We are made for community, yet we live on Drive-thru-Meals and Scroll-by-Friendships.

These Scroll-by-Friendships are as good for our mental health as the Drive-thru-Meals are for our physical health. It’s time to start getting serious about mental health, and we do that by getting serious about community building. Somewhere in all the scrolling, and chaos, and noise, we’ve lost community. We share pictures of our dinners with friends, instead of sharing our meals together. We read our friends’ thoughts in a post, instead of hearing them over a cup of tea. We send emojis instead of giving hugs. We send Facebook messages instead of cards.

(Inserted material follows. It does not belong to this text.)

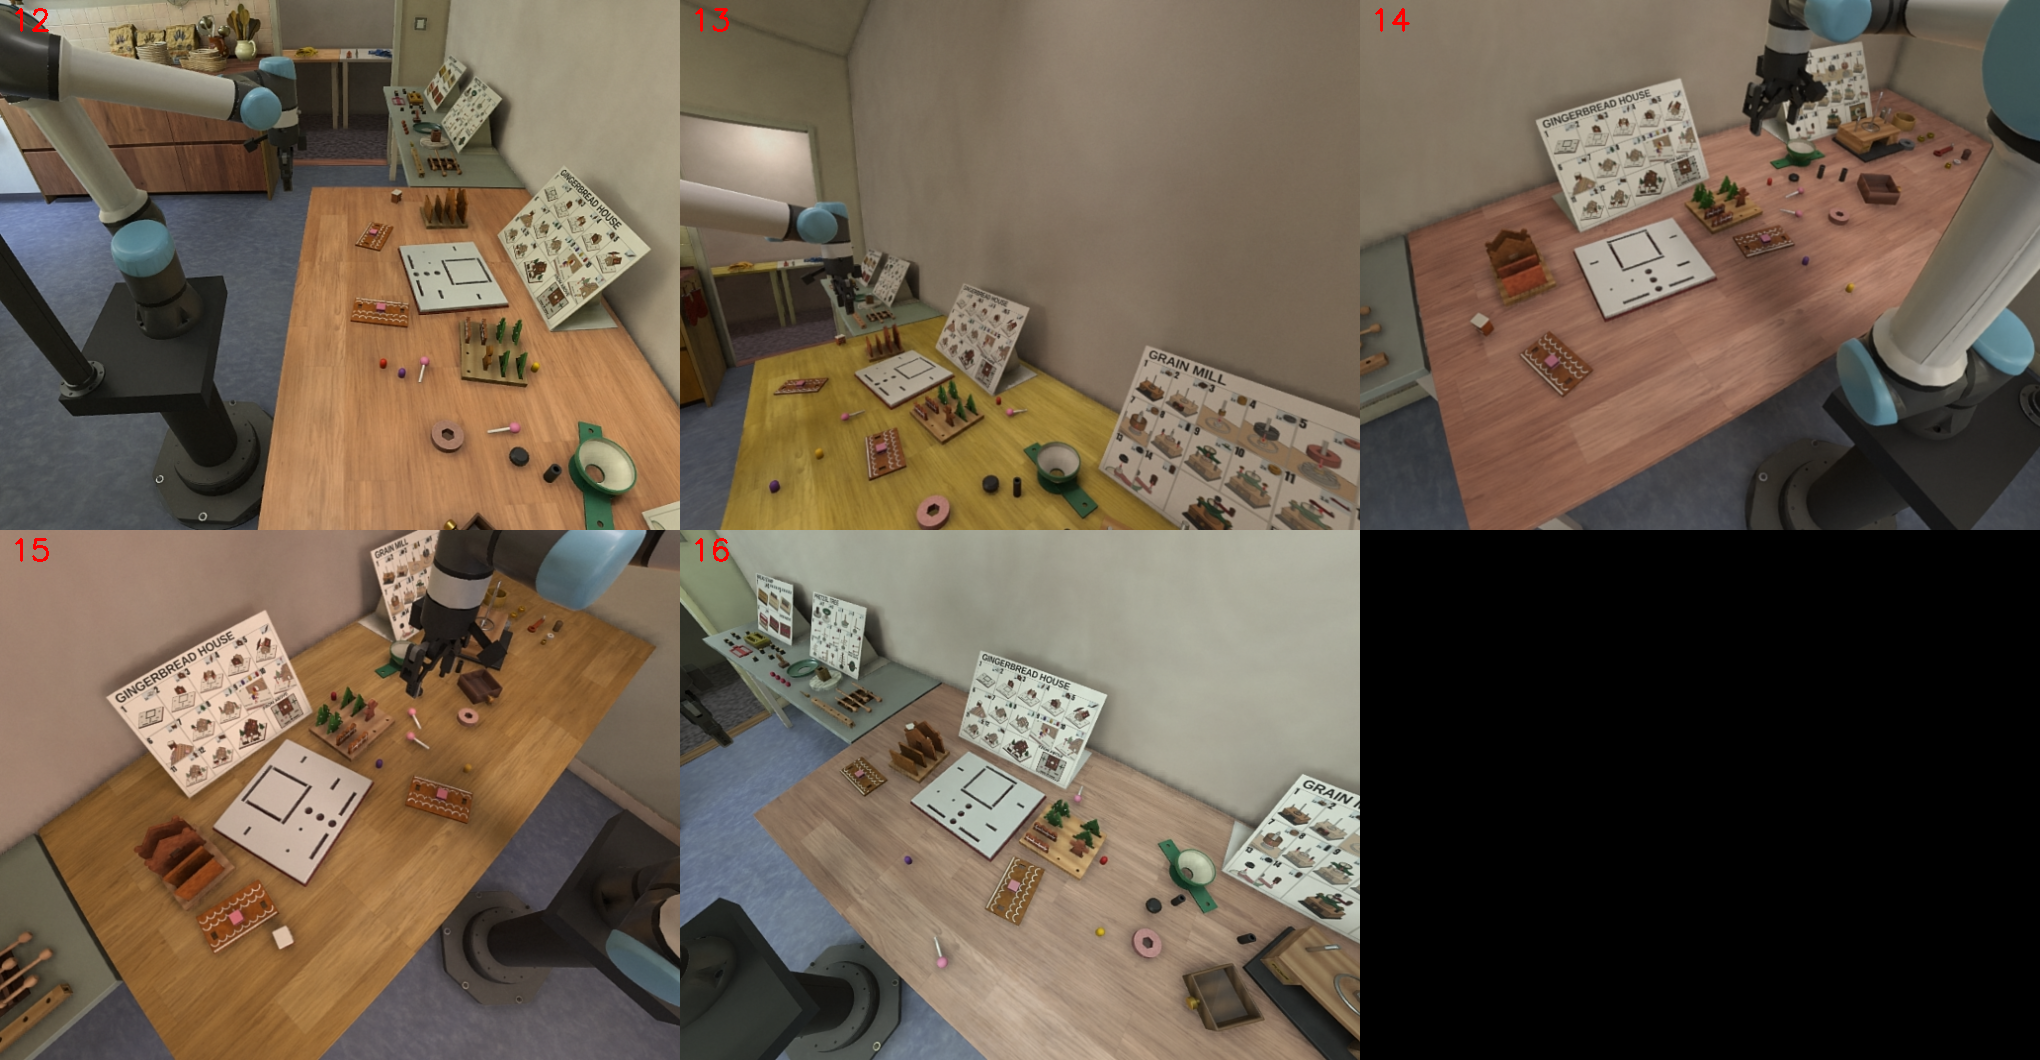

This weekend we’ve been trying to rebuild community in our home- trying to weave back together the broken strands of connection. As a reaction to last weeks event, we took a day trip down to Bunbury yesterday. Just our family. No iPads or phones or work emails. Just the seven of us, taking turns picking our favourite songs and enjoying the beautiful views. We went to Bunbury Markets and had so much fun picking out what to eat for lunch. Each kid was able to pick whatever treat they wanted, and it was hilarious to see those who chose Toffee Apples get covered in red stickiness- even the teenager had some on his nose.

And although it was a day late, we took our daughter birthday shopping. Together. All of us. And while all the hurt from the last week is still tender, there were moments in that where we found some healing. Mostly, though, we just had a little extra space to see each other. REALLY see each other, and it was in that seeing each other that suddenly we weren’t all alone.

Yesterday, was exactly what our family needed. But today I needed to care for me, and in order to do that, I needed to be alone. I left early this morning and went for a walk by the stormy sea. For only a couple of moments, the sun broke through the clouds. It’s the only sunshine we are going to get today, as the rest of the day is forecasted to be filled with showers and storms. Those few rays of sunshine felt like they were just for me, and as they shone, I saw the most beautiful picture of community! Ahead of me on the sandy beach were two men working together to get a ship that had been blown to shore in the storm, back out to sea.

And that is when I understood.

Having community doesn’t mean that we will never get shipwrecked. Community means there will always be someone there to help get you back out to sea.